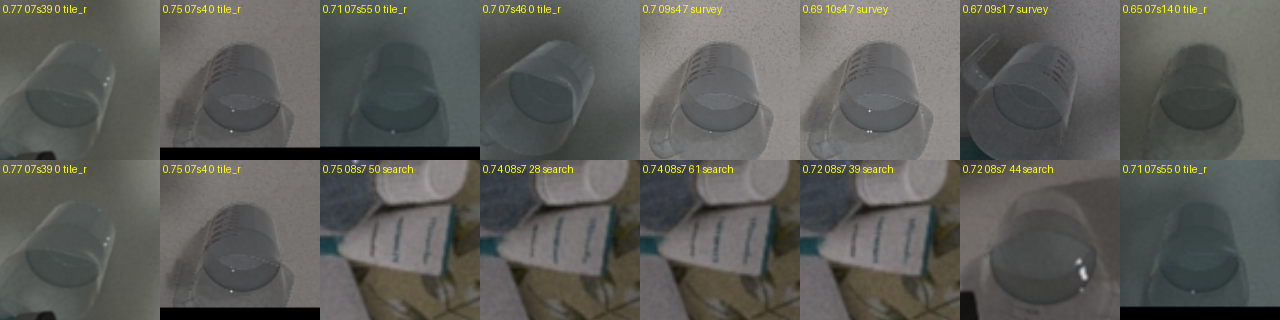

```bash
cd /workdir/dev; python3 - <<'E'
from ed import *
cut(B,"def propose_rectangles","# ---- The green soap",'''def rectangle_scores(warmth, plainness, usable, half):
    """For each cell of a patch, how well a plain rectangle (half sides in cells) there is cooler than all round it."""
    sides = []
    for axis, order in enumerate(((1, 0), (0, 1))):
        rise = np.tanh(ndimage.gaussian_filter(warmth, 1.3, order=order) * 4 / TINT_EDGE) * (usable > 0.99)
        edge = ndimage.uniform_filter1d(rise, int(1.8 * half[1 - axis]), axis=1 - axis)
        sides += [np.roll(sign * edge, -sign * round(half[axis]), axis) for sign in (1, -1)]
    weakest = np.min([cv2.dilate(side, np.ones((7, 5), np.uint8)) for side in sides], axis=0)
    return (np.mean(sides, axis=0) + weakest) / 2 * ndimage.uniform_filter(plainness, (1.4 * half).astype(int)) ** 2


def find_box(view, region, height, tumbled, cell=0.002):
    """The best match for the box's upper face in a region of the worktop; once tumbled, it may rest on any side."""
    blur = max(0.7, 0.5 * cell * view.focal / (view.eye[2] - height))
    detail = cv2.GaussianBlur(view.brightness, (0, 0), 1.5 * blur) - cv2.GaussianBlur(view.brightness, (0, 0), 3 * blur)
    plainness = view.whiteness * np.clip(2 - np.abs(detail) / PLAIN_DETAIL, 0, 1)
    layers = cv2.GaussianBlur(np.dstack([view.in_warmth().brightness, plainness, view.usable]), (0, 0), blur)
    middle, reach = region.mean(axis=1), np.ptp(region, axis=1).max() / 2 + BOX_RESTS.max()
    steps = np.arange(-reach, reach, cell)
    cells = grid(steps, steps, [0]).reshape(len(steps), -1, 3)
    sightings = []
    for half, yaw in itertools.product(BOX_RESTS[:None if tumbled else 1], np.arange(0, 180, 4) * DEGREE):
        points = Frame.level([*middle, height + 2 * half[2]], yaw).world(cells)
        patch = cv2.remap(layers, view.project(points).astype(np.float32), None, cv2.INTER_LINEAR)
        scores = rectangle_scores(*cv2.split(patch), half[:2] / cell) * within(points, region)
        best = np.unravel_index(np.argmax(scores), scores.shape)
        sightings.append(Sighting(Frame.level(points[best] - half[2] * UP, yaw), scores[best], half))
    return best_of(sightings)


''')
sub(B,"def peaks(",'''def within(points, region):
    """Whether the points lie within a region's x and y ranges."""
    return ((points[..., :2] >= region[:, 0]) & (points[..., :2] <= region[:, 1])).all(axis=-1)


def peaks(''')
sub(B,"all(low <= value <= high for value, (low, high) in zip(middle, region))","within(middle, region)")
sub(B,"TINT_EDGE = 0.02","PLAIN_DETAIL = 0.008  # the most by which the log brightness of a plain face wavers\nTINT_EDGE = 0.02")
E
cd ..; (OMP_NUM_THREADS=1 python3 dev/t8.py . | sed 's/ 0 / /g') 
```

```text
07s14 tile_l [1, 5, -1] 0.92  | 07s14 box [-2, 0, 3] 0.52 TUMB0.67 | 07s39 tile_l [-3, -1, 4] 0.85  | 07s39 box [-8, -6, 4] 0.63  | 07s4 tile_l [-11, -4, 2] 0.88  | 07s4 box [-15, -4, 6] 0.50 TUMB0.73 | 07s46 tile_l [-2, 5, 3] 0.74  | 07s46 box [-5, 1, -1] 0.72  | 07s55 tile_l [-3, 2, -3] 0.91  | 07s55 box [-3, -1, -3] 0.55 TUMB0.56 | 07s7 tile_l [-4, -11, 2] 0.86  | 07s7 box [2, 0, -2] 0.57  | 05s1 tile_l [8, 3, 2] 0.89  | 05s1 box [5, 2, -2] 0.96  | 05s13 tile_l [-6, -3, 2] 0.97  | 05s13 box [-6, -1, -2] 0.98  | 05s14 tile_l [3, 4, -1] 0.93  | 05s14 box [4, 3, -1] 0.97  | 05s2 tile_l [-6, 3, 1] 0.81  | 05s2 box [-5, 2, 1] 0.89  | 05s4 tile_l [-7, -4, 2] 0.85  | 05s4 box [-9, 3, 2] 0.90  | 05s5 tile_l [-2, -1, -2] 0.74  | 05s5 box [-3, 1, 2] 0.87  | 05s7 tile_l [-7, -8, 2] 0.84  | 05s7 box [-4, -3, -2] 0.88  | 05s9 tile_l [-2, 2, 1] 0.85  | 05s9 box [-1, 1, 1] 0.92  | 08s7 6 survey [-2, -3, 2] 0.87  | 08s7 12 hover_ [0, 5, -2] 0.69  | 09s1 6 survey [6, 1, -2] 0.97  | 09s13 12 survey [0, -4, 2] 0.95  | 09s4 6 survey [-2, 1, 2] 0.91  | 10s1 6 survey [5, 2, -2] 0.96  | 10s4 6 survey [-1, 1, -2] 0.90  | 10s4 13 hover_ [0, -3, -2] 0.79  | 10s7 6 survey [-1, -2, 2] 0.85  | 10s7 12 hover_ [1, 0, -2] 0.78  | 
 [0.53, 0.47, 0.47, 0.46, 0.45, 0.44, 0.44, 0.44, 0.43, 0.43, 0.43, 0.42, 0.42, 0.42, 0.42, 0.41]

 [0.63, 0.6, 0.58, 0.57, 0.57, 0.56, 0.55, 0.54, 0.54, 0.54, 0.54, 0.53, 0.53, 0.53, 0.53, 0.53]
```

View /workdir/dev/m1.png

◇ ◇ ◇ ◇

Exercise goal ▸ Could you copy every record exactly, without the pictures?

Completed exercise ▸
```bash
cd /workdir/dev; python3 - <<'E'
from ed import *
cut(B,"def propose_rectangles","# ---- The green soap",'''def rectangle_scores(warmth, plainness, usable, half):
    """For each cell of a patch, how well a plain rectangle (half sides in cells) there is cooler than all round it."""
    sides = []
    for axis, order in enumerate(((1, 0), (0, 1))):
        rise = np.tanh(ndimage.gaussian_filter(warmth, 1.3, order=order) * 4 / TINT_EDGE) * (usable > 0.99)
        edge = ndimage.uniform_filter1d(rise, int(1.8 * half[1 - axis]), axis=1 - axis)
        sides += [np.roll(sign * edge, -sign * round(half[axis]), axis) for sign in (1, -1)]
    weakest = np.min([cv2.dilate(side, np.ones((7, 5), np.uint8)) for side in sides], axis=0)
    return (np.mean(sides, axis=0) + weakest) / 2 * ndimage.uniform_filter(plainness, (1.4 * half).astype(int)) ** 2


def find_box(view, region, height, tumbled, cell=0.002):
    """The best match for the box's upper face in a region of the worktop; once tumbled, it may rest on any side."""
    blur = max(0.7, 0.5 * cell * view.focal / (view.eye[2] - height))
    detail = cv2.GaussianBlur(view.brightness, (0, 0), 1.5 * blur) - cv2.GaussianBlur(view.brightness, (0, 0), 3 * blur)
    plainness = view.whiteness * np.clip(2 - np.abs(detail) / PLAIN_DETAIL, 0, 1)
    layers = cv2.GaussianBlur(np.dstack([view.in_warmth().brightness, plainness, view.usable]), (0, 0), blur)
    middle, reach = region.mean(axis=1), np.ptp(region, axis=1).max() / 2 + BOX_RESTS.max()
    steps = np.arange(-reach, reach, cell)
    cells = grid(steps, steps, [0]).reshape(len(steps), -1, 3)
    sightings = []
    for half, yaw in itertools.product(BOX_RESTS[:None if tumbled else 1], np.arange(0, 180, 4) * DEGREE):
        points = Frame.level([*middle, height + 2 * half[2]], yaw).world(cells)
        patch = cv2.remap(layers, view.project(points).astype(np.float32), None, cv2.INTER_LINEAR)
        scores = rectangle_scores(*cv2.split(patch), half[:2] / cell) * within(points, region)
        best = np.unravel_index(np.argmax(scores), scores.shape)
        sightings.append(Sighting(Frame.level(points[best] - half[2] * UP, yaw), scores[best], half))
    return best_of(sightings)


''')
sub(B,"def peaks(",'''def within(points, region):
    """Whether the points lie within a region's x and y ranges."""
    return ((points[..., :2] >= region[:, 0]) & (points[..., :2] <= region[:, 1])).all(axis=-1)


def peaks(''')
sub(B,"all(low <= value <= high for value, (low, high) in zip(middle, region))","within(middle, region)")
sub(B,"TINT_EDGE = 0.02","PLAIN_DETAIL = 0.008  # the most by which the log brightness of a plain face wavers\nTINT_EDGE = 0.02")
E
cd ..; (OMP_NUM_THREADS=1 python3 dev/t8.py . | sed 's/ 0 / /g') 
```

```text
07s14 tile_l [1, 5, -1] 0.92  | 07s14 box [-2, 0, 3] 0.52 TUMB0.67 | 07s39 tile_l [-3, -1, 4] 0.85  | 07s39 box [-8, -6, 4] 0.63  | 07s4 tile_l [-11, -4, 2] 0.88  | 07s4 box [-15, -4, 6] 0.50 TUMB0.73 | 07s46 tile_l [-2, 5, 3] 0.74  | 07s46 box [-5, 1, -1] 0.72  | 07s55 tile_l [-3, 2, -3] 0.91  | 07s55 box [-3, -1, -3] 0.55 TUMB0.56 | 07s7 tile_l [-4, -11, 2] 0.86  | 07s7 box [2, 0, -2] 0.57  | 05s1 tile_l [8, 3, 2] 0.89  | 05s1 box [5, 2, -2] 0.96  | 05s13 tile_l [-6, -3, 2] 0.97  | 05s13 box [-6, -1, -2] 0.98  | 05s14 tile_l [3, 4, -1] 0.93  | 05s14 box [4, 3, -1] 0.97  | 05s2 tile_l [-6, 3, 1] 0.81  | 05s2 box [-5, 2, 1] 0.89  | 05s4 tile_l [-7, -4, 2] 0.85  | 05s4 box [-9, 3, 2] 0.90  | 05s5 tile_l [-2, -1, -2] 0.74  | 05s5 box [-3, 1, 2] 0.87  | 05s7 tile_l [-7, -8, 2] 0.84  | 05s7 box [-4, -3, -2] 0.88  | 05s9 tile_l [-2, 2, 1] 0.85  | 05s9 box [-1, 1, 1] 0.92  | 08s7 6 survey [-2, -3, 2] 0.87  | 08s7 12 hover_ [0, 5, -2] 0.69  | 09s1 6 survey [6, 1, -2] 0.97  | 09s13 12 survey [0, -4, 2] 0.95  | 09s4 6 survey [-2, 1, 2] 0.91  | 10s1 6 survey [5, 2, -2] 0.96  | 10s4 6 survey [-1, 1, -2] 0.90  | 10s4 13 hover_ [0, -3, -2] 0.79  | 10s7 6 survey [-1, -2, 2] 0.85  | 10s7 12 hover_ [1, 0, -2] 0.78  | 
 [0.53, 0.47, 0.47, 0.46, 0.45, 0.44, 0.44, 0.44, 0.43, 0.43, 0.43, 0.42, 0.42, 0.42, 0.42, 0.41]

 [0.63, 0.6, 0.58, 0.57, 0.57, 0.56, 0.55, 0.54, 0.54, 0.54, 0.54, 0.53, 0.53, 0.53, 0.53, 0.53]
```

View /workdir/dev/m1.png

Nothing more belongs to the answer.